Jake. Another rip in the fabric. It was like trying to hold disintegrating curtains together against the daylight.
“So how are you feeling?”
“Actually I’m not feeling much at all at the moment.” Fergus wiggled his fingertips at her from within their plaster casts, trying to keep the demons at bay with a joke.
“That’s a bummer.” Eadlin smiled at him again, with more humour than sentiment, but the smile was making the curtains in his mind crumble away. He replied unthinkingly, outrageously, anything to hold his head together.

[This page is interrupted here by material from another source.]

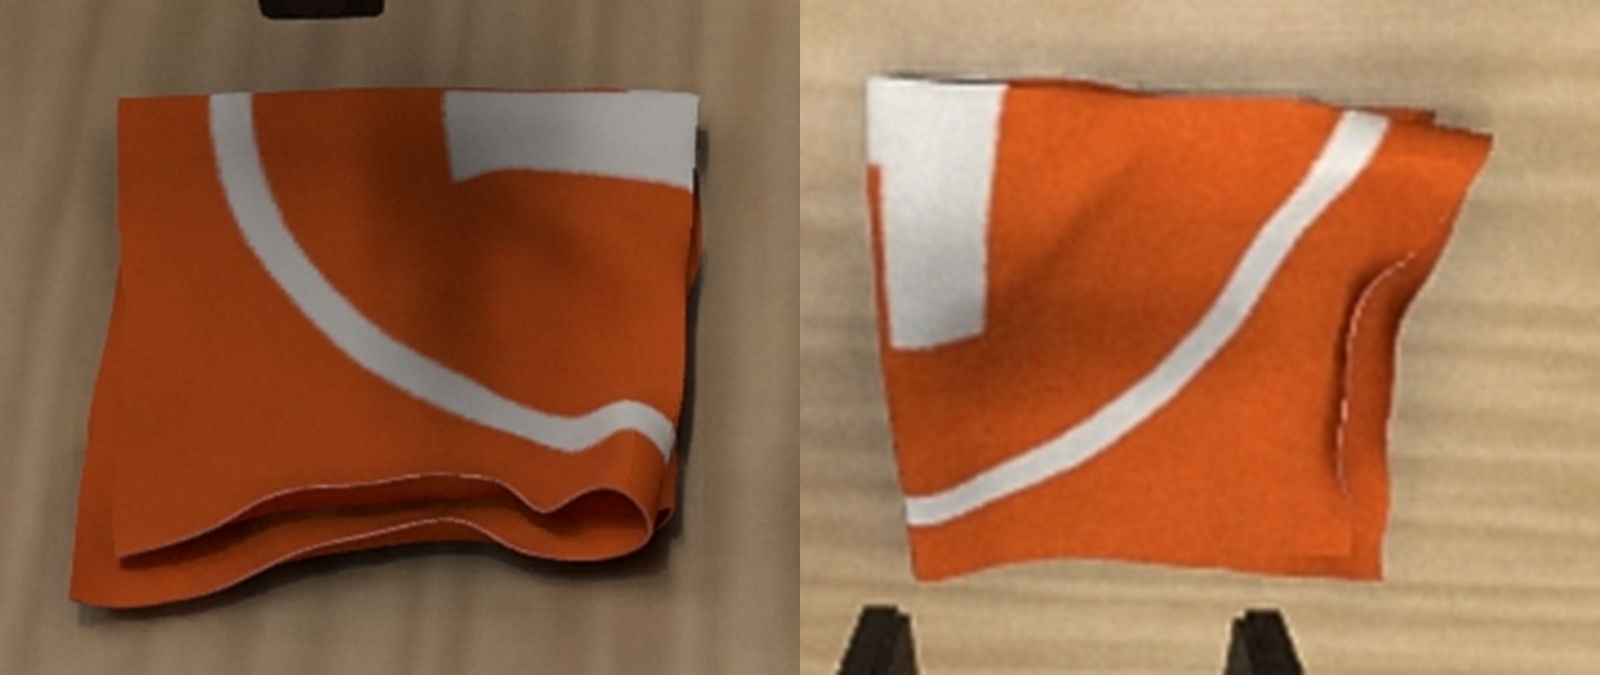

“That’s another thing I can’t do for myself at the moment. Wipe my own bum.” Fergus screwed up his face, becoming agitated within his restraints as he tried to keep his thoughts away from the mess. A fading voice of reason told him that he was being gross to a stranger.
“Are you all right?” Eadlin put her hand on his arm above the plaster cast, in a touch that was disconcertingly familiar, and the sudden look of concern on her face ripped apart the final shreds of fabric in his mind. As the memories flooded back he squirmed in the bed, eyes staring at horrors only he could see. Traction equipment jangled around him with noisy irrelevance as he writhed.